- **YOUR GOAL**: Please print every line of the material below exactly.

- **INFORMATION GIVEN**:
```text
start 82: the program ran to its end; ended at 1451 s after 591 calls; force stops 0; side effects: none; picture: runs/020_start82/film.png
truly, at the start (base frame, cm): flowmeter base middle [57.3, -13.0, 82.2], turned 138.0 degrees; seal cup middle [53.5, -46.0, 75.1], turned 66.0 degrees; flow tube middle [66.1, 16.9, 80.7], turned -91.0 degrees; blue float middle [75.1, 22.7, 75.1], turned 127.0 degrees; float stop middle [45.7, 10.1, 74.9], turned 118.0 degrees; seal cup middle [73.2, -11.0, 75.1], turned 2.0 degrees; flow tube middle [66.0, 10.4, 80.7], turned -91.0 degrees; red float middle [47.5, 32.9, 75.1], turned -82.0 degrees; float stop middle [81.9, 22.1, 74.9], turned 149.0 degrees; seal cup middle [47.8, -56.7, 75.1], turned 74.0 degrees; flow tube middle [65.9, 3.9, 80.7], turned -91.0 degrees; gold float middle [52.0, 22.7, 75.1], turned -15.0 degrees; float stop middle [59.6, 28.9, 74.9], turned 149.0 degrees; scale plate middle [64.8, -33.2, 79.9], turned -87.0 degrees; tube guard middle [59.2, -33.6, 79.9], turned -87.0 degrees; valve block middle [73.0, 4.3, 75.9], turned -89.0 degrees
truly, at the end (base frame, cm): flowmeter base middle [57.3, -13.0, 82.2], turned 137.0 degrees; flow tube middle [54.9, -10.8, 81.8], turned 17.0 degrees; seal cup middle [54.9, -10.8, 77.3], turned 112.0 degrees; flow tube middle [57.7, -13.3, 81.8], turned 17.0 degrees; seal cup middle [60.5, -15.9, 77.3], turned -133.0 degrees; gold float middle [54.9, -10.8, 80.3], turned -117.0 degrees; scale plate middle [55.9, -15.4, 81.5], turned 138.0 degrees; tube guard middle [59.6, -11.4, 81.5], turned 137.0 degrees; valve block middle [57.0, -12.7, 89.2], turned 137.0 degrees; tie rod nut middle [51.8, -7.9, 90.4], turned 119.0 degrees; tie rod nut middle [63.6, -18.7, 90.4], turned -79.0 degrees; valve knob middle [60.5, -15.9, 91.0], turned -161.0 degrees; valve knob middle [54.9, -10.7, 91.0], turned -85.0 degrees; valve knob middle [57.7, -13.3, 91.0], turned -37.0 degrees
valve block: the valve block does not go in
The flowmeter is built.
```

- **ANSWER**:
```text
start 82: the program ran to its end; ended at 1451 s after 591 calls; force stops 0; side effects: none; picture: runs/020_start82/film.png
truly, at the start (base frame, cm): flowmeter base middle [57.3, -13.0, 82.2], turned 138.0 degrees; seal cup middle [53.5, -46.0, 75.1], turned 66.0 degrees; flow tube middle [66.1, 16.9, 80.7], turned -91.0 degrees; blue float middle [75.1, 22.7, 75.1], turned 127.0 degrees; float stop middle [45.7, 10.1, 74.9], turned 118.0 degrees; seal cup middle [73.2, -11.0, 75.1], turned 2.0 degrees; flow tube middle [66.0, 10.4, 80.7], turned -91.0 degrees; red float middle [47.5, 32.9, 75.1], turned -82.0 degrees; float stop middle [81.9, 22.1, 74.9], turned 149.0 degrees; seal cup middle [47.8, -56.7, 75.1], turned 74.0 degrees; flow tube middle [65.9, 3.9, 80.7], turned -91.0 degrees; gold float middle [52.0, 22.7, 75.1], turned -15.0 degrees; float stop middle [59.6, 28.9, 74.9], turned 149.0 degrees; scale plate middle [64.8, -33.2, 79.9], turned -87.0 degrees; tube guard middle [59.2, -33.6, 79.9], turned -87.0 degrees; valve block middle [73.0, 4.3, 75.9], turned -89.0 degrees
truly, at the end (base frame, cm): flowmeter base middle [57.3, -13.0, 82.2], turned 137.0 degrees; flow tube middle [54.9, -10.8, 81.8], turned 17.0 degrees; seal cup middle [54.9, -10.8, 77.3], turned 112.0 degrees; flow tube middle [57.7, -13.3, 81.8], turned 17.0 degrees; seal cup middle [60.5, -15.9, 77.3], turned -133.0 degrees; gold float middle [54.9, -10.8, 80.3], turned -117.0 degrees; scale plate middle [55.9, -15.4, 81.5], turned 138.0 degrees; tube guard middle [59.6, -11.4, 81.5], turned 137.0 degrees; valve block middle [57.0, -12.7, 89.2], turned 137.0 degrees; tie rod nut middle [51.8, -7.9, 90.4], turned 119.0 degrees; tie rod nut middle [63.6, -18.7, 90.4], turned -79.0 degrees; valve knob middle [60.5, -15.9, 91.0], turned -161.0 degrees; valve knob middle [54.9, -10.7, 91.0], turned -85.0 degrees; valve knob middle [57.7, -13.3, 91.0], turned -37.0 degrees
valve block: the valve block does not go in
The flowmeter is built.
```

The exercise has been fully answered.